Pada suatu kali Yayat membuat heboh republik. Dua lukisannya, satu menggambarkan Ibu Tien Soeharto mengenakan bikini dan satu lagi menggambarkan sepatu lars yang menginjak rakyat kecil, dianggap dapat memprovokasi rakyat dan membahayakan penguasa.
Yayat melarikan diri, melalui Singapura ia terbang ke Jerman sebagai pelarian politik.
Kini Yayat ingin kembali. Sebulan lalu, ia menghubungi pihak Taman Ismail Marzuki. Yayat berencana menggelar pameran gambar digital, sebuah genre lukisan yang tengah ditekuninya. Sedianya pameran itu diberi judul "Gambar Sebagai Senjata Rakyat (Berjiwa) Merdeka". Selain pameran dia juga hendak menggelar workshop bagi para pecinta seni gambar digital.
Ketika itu, ujar Yayat dalam pembicaraan dengan
Rakyat Merdeka Online beberapa saat lalu (Rabu, 27/2), pihak TIM mempersilakan dirinya menggelar pameran. Yayat sempat bertanya, apakah konten dari gambar-gambar yang akan dipamerkannya akan jadi persoalan?
"Saat itu mereka bilang tidak ada masalah dengan gambar saya. Mereka hanya mengatakan ini soal waktu," ujar Yayat.
Yayat dan pihak TIM di bulan Januari itu sudah menyepakati waktu penyelenggaraan pameran di bulan Mei.
"Ada banyak kejadian yang penting kita peringati di bulan Mei. Hari Pendidikan Nasional, Hari Kebangkitan Nasional, sampai hari pengunduran diri Soeharto. Juga di bulan Mei kita mengenang penculikan aktivis," kata dia lagi.
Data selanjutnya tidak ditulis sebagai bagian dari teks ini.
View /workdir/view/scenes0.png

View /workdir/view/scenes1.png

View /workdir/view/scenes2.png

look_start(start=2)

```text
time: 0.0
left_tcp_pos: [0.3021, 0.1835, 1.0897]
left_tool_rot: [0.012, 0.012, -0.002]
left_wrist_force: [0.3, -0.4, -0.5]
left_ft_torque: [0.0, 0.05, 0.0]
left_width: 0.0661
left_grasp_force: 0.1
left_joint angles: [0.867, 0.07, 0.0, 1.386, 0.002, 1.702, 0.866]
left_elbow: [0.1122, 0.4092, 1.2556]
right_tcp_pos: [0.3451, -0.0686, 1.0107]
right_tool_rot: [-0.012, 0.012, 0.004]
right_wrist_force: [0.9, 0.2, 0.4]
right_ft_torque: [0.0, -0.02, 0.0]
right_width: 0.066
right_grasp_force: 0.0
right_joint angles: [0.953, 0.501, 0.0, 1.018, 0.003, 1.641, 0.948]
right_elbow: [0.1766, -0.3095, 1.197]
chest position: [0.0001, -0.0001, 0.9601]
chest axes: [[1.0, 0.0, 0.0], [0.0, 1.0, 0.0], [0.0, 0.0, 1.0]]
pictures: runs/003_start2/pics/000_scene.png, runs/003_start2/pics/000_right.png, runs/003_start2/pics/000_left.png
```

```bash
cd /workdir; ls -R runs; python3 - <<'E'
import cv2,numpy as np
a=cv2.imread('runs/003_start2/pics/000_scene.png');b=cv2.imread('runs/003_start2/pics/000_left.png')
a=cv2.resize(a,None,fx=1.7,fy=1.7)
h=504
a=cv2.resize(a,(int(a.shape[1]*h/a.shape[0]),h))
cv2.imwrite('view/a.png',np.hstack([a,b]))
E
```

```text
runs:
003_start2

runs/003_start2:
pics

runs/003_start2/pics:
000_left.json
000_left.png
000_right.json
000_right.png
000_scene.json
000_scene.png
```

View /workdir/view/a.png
Tetapi, sambungnya, tanggal 6 Februari lalu Yayat menerima sepucuk surat dari manajemen TIM. Di dalam surat itu, manajemen TIM membatalkan persetujuan mereka.
Alasan TIM menolak pameran Yayat karena gambar-gambar yang akan dipamerkan itu dianggap berlawanan dengan kebijakan umum TIM yang mengedepankan harmoni.
"Saya kira ini alasan yang dibuat-buat. Saya yakin ada kebijakan lain yang anti-kebudayaan di balik pembatalan. Saya tidak menyangka, model Soeharto masih dipraktikan di negeri ini," demikian Yayat.